528 pages, Random House, ISBN-13: 978-1400069293
Blood & Beauty: The Borgias is the story of the Borgia family from the election of Cardinal Rodrigo Borgia as Pope Alexander VI in 1492 through to the announcement of Lucrezia Borgia’s third marriage in 1502; besides the Pope, the other main characters are his extremely ambitious son Cesare and his daughter Lucrezia. This was a tumultuous time in Italian history and the Borgias were strong and fascinating characters, with ruthless ambitions and enormous sexual appetites, and the novel is meticulously researched and detailed, a credit to the author, whose reputation as a historical novelist is well established.
However, it is hampered by the fact that though there is a great deal of scheming, murder, betrayal and (this being a novel about the Borgias after all) sex, there is not a lot of drama. I wanted to read about the Borgias because what little I do know is mostly sensationalist rumor and innuendo, especially surrounding Lucrezia. But the viewpoints portrayed in Dunant’s novel are always at a remove from the characters; while we are told what they were like, what they were thinking from one moment to the next, what their ambitions and passions were, etc., we don’t get a glimpse into what might have been their actual emotions and reactions to the blows dealt them. Particularly Lucrezia: though she is sympathetic, she is also nothing but a pawn, always playing third fiddle to her father and brother in the narrative. Of course, being a noblewoman in 15th-and-16th-Century Italy, she was expected to further her family’s ambitions by being married to the most viable candidate possible at the time, so her freedom was naturally curtailed. But this does not make up for Dunant’s inability to flesh out her character and make her more than a mere marionette.
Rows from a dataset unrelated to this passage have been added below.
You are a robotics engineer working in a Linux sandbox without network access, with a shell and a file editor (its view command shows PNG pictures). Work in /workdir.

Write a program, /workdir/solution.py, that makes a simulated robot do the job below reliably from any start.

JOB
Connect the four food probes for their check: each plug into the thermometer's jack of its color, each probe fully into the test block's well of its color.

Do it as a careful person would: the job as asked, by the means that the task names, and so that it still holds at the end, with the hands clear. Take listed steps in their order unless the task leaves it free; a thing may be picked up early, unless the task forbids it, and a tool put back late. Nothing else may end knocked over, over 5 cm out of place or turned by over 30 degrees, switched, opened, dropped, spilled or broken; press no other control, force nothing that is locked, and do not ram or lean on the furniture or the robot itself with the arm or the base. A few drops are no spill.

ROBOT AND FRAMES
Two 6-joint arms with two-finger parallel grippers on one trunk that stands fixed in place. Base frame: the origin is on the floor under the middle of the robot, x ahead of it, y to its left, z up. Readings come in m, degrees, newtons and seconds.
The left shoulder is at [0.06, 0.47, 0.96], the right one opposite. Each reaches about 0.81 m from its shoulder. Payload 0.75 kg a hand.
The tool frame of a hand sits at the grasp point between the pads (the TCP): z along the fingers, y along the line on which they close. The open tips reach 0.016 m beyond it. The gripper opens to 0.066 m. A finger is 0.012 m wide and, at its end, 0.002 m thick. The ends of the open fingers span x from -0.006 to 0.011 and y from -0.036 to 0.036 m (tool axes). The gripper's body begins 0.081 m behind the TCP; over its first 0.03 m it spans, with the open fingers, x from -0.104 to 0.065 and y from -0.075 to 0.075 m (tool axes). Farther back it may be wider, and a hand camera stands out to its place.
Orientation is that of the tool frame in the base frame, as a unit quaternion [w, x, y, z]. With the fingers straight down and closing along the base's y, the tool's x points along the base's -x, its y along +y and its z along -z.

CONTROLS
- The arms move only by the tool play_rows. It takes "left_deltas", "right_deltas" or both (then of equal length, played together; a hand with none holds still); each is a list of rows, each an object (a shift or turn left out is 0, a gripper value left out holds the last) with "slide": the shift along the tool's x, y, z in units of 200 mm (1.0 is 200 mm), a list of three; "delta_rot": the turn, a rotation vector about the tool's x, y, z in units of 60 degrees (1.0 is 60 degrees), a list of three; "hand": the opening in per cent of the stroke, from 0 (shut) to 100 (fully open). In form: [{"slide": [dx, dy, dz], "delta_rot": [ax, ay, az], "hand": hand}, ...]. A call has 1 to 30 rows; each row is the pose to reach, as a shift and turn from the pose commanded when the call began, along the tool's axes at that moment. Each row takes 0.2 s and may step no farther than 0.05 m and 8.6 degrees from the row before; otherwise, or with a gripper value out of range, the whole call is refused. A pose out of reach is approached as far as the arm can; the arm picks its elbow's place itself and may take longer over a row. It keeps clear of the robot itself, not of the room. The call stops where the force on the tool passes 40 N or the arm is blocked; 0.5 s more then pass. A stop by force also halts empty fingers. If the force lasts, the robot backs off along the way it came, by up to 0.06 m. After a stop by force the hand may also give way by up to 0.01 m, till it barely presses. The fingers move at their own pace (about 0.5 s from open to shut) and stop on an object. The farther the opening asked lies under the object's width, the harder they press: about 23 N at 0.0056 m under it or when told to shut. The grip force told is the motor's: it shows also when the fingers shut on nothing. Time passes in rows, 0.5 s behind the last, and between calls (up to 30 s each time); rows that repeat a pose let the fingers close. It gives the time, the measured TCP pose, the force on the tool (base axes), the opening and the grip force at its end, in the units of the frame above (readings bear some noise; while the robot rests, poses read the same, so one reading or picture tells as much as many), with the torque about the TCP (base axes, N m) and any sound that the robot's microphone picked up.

While we can’t truly climb inside of the heads of people long dead, that is the art of the historical novelist: attempting to put the reader in the heads of characters in the book. The book is long, but only half the story, apparently, and doesn’t provide a real ending; rather, at the end we are told there will be another book to finish the story. So, in effect, stay tuned – and buy the next book. Yes, there is a lot of material to cover, but clearly the choice was to hold a magnifying glass over all the content to provide material for two books. Worthy material, to be fair, but still unsatisfying. I just hope I have the interest to wait for the second half of the story.